KOPENHAGA, Dania (AP) – Okropnie niskie temperatury w połączeniu z silnym wiatrem i śniegiem siały spustoszenie w regionie nordyckim w czwartek, pozostawiając tysiące ludzi bez prądu, podczas gdy inni godzinami zmagali się z zimnem, tkwiąc w samochodach na zatkanych autostradach.
Ulewne deszcze w Niemczech, Francji i Holandii po raz kolejny spowodowały powodzie na obszarach, które w ciągu ostatnich dwóch tygodni doświadczyły ciągłych powodzi.
Głębokie mrozy zakłóciły transport w całym regionie północnym w związku z doniesieniami o chaosie w ruchu drogowym po zamknięciu części autostrad i głównych dróg. Zgłaszano także problemy z obsługą kolei.
Według szwedzkiego radia publicznego około 4000 domów w arktycznej Szwecji było pozbawionych prądu, gdy temperatura spadła do minus 38 stopni Celsjusza. Na południu kraju kierowcy utknęli w samochodach lub zostali ewakuowani do pobliskiego kompleksu sportowego, gdzie spędzili noc.
W sąsiedniej Danii policja wezwała kierowców, aby unikali niepotrzebnych podróży, ponieważ wiatr i śnieg nawiedzały północną i zachodnią część kraju.
W fińskiej Laponii, w gminie Inontikio, położonej w pobliżu granicy z Norwegią i Szwecją, w czwartek tej zimy odnotowano najniższą temperaturę w kraju, która wyniosła minus 42,5 stopnia Celsjusza (minus 44,5 stopnia Fahrenheita). Meteorolodzy spodziewają się, że w pozostałej części tygodnia temperatura będzie niższa.
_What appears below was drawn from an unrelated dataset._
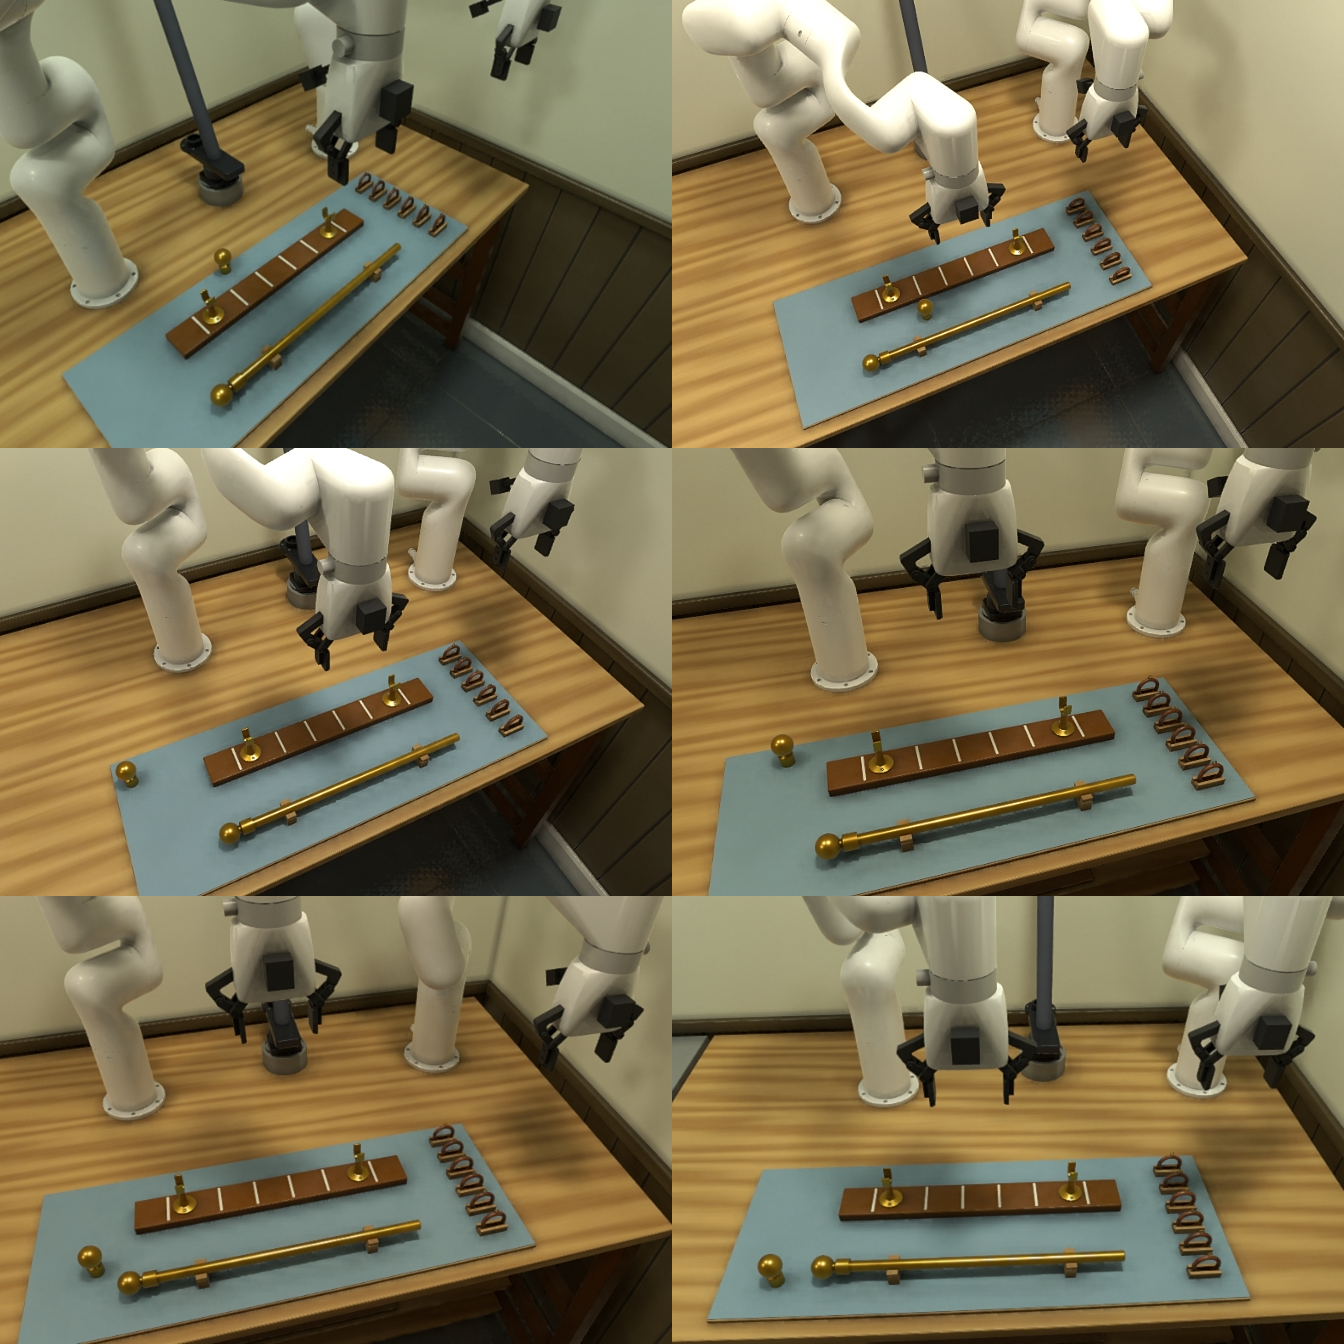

Prom płynący między stolicami Norwegii i Danii ostatecznie zacumował w Kopenhadze w czwartek po tym, jak około 900 pasażerów spędziło noc na pokładzie statku, który zaparkował w cieśninie Øresund, bezpośrednio pomiędzy Danią a południową Szwecją. W środę pogoda uniemożliwiła dopłynięcie statku Crown Seaways do portu w Kopenhadze.
W Niemczech ulewne deszcze powróciły na obszary, które w ciągu ostatnich dwóch tygodni były świadkami ciągłych powodzi. W czwartek kanclerz Olaf Scholz planuje złożyć drugą w tym tygodniu wizytę, aby dokonać inspekcji tamy i zakładu napełniania worków z piaskiem we wschodnim mieście Sangerhausen.
Po kilku dniach deszczu i rosnącego poziomu wody w czwartek zatopione zostało kilka miast w północnej Francji. W ostatnich dniach ewakuowano setki osób. Region nawiedziły także powodzie w listopadzie i grudniu, a niektóre miasta jeszcze się nie podniosły. W czwartek ministrowie rządu udają się do regionu.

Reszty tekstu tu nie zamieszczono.